St. Louis Park is the 10.8-square mile, 44,000-resident Minneapolis suburb responsible for Al Franken, Peggy Orenstein, and the Coen Brothers, but its most lasting and prolific legacy is its musicians. Various Prince, Sussman Lawrence, and Trip Shakespeare players all hail from St. Louis Park, and another, Iffy lead singer Kirk Johnson, has long held a theory about why all that creativity gushes straight outta SLP.
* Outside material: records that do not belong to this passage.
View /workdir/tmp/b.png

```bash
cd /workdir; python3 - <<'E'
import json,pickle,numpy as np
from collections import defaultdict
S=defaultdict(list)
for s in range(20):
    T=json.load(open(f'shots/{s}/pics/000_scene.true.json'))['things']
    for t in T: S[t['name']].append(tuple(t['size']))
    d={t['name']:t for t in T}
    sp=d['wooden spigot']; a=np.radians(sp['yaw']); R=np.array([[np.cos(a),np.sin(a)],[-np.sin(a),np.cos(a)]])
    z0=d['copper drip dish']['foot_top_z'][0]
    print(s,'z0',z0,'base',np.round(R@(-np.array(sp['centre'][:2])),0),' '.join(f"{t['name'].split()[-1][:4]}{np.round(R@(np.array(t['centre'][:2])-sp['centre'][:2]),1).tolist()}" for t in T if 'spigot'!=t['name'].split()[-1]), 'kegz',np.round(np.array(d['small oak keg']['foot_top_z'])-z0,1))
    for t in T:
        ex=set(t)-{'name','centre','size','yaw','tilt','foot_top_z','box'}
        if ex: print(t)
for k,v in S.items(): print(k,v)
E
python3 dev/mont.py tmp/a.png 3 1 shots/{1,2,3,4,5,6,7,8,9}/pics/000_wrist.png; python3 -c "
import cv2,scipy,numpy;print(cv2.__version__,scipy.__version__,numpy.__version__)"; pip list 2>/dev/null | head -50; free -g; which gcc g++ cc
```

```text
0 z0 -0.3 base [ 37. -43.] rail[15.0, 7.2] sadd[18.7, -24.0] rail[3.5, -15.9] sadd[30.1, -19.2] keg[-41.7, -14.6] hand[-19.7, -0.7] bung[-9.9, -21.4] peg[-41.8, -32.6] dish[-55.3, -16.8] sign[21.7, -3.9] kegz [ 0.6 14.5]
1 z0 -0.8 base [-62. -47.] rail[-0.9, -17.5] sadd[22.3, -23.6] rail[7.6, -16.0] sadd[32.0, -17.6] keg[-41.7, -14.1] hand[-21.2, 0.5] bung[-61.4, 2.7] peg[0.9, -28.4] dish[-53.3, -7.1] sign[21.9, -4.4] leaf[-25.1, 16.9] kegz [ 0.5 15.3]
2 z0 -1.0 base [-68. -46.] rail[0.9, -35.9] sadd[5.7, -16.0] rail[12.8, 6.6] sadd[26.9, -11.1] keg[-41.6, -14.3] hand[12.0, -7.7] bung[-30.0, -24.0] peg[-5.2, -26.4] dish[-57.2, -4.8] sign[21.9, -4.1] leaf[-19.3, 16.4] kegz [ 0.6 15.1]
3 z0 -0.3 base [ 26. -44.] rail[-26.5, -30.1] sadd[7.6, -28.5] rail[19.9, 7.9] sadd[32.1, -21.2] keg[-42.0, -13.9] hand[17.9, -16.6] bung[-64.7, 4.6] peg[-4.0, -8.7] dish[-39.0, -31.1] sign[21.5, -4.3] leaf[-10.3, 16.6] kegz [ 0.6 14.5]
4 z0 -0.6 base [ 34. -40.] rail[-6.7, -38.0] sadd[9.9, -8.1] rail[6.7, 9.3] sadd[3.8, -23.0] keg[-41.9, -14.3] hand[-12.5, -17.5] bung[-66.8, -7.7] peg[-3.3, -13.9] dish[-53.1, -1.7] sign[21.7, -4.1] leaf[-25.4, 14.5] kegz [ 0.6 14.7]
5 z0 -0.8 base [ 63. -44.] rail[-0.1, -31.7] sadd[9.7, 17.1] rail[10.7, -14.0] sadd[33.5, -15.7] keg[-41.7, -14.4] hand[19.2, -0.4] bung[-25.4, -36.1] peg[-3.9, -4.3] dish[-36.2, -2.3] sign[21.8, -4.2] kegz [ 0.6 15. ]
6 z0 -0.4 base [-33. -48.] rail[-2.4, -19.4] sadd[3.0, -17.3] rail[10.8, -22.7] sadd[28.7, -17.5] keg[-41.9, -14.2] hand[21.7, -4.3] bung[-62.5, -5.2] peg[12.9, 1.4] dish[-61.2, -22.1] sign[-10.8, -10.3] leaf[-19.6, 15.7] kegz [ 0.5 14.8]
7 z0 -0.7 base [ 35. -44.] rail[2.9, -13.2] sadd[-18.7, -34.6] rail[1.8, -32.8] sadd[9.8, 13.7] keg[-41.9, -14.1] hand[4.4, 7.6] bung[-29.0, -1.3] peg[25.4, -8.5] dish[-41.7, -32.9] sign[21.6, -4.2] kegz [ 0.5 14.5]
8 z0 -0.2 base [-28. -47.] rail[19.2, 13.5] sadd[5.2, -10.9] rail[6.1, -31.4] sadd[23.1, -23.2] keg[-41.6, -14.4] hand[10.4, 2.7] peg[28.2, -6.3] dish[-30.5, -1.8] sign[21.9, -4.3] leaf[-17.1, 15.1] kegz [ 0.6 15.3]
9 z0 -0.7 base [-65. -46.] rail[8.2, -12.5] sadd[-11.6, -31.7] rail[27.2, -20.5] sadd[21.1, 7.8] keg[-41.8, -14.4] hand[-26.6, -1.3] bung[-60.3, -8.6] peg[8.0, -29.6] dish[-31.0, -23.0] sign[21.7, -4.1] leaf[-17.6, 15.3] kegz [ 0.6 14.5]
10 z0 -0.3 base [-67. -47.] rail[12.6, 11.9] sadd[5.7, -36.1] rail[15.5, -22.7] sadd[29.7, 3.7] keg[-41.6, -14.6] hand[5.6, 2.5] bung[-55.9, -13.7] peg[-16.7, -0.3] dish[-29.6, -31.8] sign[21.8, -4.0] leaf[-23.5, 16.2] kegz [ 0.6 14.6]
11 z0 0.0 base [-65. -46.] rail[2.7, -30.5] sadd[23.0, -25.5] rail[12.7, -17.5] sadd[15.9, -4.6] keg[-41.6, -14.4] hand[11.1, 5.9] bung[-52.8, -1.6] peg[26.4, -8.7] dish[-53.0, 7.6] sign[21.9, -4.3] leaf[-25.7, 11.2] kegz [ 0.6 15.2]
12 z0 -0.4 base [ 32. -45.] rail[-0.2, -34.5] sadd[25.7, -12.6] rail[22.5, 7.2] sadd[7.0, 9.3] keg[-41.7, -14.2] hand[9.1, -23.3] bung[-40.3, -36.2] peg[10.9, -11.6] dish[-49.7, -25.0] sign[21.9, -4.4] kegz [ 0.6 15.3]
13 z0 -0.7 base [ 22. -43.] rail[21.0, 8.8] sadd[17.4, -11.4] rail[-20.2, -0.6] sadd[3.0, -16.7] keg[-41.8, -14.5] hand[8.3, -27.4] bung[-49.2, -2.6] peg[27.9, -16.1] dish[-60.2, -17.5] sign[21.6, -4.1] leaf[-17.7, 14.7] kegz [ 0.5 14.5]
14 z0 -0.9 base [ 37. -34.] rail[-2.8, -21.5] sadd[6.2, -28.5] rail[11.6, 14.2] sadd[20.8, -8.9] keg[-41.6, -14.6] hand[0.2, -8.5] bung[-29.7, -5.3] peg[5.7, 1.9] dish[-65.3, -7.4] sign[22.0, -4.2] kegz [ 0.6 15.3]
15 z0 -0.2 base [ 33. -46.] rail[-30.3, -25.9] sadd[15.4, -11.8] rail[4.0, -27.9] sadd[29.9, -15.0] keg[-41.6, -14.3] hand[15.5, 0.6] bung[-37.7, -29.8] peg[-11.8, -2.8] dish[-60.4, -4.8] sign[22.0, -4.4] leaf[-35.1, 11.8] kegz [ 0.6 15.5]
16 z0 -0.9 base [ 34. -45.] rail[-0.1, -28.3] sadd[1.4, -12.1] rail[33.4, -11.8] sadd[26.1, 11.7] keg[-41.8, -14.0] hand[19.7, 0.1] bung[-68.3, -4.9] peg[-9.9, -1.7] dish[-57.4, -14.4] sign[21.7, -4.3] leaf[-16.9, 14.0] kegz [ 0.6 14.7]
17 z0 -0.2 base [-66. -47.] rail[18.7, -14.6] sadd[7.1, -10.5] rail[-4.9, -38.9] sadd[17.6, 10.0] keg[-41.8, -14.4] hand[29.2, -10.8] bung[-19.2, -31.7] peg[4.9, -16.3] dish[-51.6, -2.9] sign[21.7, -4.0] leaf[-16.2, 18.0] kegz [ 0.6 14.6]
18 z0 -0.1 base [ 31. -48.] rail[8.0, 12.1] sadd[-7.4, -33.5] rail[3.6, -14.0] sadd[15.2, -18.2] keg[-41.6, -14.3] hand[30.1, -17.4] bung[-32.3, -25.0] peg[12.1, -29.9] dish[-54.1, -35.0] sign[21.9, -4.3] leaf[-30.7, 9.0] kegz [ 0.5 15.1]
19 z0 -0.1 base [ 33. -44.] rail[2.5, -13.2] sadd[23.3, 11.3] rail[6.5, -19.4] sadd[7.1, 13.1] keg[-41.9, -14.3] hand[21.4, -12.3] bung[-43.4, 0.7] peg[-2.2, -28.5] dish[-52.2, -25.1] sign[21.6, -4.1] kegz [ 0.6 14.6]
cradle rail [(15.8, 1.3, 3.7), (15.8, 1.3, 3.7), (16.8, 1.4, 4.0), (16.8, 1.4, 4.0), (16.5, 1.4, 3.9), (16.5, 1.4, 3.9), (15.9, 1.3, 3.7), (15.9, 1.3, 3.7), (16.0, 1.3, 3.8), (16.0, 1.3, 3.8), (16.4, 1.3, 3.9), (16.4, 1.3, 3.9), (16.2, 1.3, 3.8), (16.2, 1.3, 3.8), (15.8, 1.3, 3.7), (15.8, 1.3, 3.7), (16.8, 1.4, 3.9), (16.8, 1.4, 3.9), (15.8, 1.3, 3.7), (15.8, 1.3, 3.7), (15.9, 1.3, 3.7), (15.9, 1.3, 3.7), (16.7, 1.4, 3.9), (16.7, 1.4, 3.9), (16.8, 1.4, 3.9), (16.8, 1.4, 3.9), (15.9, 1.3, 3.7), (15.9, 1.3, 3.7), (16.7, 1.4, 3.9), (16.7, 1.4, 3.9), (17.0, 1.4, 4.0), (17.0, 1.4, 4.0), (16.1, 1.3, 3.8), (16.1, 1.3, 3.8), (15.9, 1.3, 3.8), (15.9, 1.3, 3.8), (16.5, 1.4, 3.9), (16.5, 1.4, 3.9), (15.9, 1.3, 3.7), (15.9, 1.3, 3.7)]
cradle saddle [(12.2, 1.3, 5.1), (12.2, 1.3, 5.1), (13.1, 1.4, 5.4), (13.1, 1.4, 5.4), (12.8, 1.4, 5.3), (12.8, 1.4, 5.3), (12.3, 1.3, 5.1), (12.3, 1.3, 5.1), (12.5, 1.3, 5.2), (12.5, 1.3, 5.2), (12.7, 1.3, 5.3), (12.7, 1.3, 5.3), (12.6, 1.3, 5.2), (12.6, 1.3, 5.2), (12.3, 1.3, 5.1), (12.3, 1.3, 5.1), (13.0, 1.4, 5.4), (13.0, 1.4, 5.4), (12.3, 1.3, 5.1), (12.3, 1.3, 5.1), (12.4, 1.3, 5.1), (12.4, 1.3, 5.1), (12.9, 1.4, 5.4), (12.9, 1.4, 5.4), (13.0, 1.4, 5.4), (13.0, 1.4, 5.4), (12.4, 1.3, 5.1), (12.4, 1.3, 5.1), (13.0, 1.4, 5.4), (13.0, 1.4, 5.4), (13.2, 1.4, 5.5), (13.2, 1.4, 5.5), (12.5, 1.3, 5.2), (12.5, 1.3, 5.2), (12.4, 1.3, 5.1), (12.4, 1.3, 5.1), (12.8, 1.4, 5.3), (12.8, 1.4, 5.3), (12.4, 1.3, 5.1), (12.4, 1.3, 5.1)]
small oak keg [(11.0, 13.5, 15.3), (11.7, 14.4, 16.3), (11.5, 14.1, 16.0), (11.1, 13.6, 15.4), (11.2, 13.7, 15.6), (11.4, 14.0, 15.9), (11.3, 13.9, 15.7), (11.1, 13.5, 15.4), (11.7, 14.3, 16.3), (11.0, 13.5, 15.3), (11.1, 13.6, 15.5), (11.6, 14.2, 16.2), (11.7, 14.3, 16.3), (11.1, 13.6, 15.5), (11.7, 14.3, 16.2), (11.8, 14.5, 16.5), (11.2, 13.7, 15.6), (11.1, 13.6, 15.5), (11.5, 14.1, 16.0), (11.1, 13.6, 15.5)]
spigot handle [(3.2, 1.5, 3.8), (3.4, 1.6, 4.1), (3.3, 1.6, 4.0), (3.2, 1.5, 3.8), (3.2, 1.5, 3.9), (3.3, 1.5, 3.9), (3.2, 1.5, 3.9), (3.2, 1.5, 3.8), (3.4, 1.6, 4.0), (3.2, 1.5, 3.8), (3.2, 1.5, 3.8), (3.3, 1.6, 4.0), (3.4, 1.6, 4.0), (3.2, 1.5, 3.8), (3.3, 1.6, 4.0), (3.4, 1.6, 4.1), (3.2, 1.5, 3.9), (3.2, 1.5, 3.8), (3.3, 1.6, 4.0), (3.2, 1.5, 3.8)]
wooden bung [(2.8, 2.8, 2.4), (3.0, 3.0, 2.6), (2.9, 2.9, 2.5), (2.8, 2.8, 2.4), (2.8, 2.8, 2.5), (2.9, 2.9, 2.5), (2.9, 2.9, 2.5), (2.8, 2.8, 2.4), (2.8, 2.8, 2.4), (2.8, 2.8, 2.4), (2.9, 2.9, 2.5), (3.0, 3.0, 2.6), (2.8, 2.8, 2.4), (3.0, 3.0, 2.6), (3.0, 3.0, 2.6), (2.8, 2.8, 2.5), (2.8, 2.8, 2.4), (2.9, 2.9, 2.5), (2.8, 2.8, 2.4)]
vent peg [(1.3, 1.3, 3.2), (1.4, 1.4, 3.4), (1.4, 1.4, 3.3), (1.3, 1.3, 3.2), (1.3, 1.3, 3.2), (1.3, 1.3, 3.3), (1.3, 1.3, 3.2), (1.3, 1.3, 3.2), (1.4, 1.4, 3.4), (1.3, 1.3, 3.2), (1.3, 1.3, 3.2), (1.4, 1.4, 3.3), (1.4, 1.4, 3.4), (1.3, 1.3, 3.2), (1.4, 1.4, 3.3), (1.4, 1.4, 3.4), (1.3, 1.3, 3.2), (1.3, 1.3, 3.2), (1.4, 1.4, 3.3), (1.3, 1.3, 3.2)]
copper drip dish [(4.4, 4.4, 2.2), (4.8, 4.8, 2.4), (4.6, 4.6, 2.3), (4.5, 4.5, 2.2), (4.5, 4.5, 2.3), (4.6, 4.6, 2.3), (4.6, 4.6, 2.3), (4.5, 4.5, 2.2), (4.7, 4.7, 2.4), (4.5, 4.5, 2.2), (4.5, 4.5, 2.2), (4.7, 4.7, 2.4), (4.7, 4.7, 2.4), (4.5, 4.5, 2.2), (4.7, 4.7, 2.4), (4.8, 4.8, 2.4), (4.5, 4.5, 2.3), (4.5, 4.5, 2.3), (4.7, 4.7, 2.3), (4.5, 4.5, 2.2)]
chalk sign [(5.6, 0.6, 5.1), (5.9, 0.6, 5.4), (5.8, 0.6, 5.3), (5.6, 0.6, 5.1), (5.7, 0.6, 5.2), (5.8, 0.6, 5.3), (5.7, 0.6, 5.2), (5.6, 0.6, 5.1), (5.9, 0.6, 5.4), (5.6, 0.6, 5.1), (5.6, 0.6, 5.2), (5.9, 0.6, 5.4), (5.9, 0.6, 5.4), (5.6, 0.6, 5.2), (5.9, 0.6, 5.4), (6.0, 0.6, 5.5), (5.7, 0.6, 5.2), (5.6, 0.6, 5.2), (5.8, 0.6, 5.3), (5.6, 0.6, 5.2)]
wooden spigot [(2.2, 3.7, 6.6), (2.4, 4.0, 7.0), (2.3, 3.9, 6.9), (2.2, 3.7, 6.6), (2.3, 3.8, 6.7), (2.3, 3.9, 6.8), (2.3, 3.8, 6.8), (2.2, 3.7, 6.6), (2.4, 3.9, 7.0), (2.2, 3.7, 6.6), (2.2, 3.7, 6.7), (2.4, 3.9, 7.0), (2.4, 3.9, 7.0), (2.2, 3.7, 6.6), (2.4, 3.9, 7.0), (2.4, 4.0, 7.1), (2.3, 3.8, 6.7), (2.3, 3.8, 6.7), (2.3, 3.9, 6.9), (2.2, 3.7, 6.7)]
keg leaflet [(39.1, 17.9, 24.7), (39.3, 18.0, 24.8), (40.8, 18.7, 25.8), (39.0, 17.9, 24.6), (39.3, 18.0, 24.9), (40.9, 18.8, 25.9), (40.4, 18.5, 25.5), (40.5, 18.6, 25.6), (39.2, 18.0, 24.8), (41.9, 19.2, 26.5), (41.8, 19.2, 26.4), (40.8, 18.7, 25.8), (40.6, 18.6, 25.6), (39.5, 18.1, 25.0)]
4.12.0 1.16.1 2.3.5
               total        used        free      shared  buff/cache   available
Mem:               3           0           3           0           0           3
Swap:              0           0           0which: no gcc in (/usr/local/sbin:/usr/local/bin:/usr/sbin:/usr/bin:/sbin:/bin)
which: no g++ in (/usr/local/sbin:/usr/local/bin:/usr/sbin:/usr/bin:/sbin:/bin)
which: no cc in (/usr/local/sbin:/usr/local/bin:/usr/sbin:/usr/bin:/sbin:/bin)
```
"Kirk has always said it's the creosote," says Kraig Johnson of his brother and longtime bandmate. He's sitting in a car with fellow songwriter David Poe, on the way back from the Minneapolis-St. Paul airport, where Johnson was returning from a trip to New York to help a friend fix up her place. "There's condominiums there now, but there used to be this big huge area in St. Louis Park where they had all these railroad ties. And they would be treated with creosote, which is this black tar thing. And supposedly, after it sat there for so long, it kind of got into the water system.
"That's Kirk's theory, and I'll stand by it. Creosote. That's why there's everybody from the Coen Brothers to...Marc Perlman. I'm sure there's a lot of people in between them, but I gotta put out my props to my peeps."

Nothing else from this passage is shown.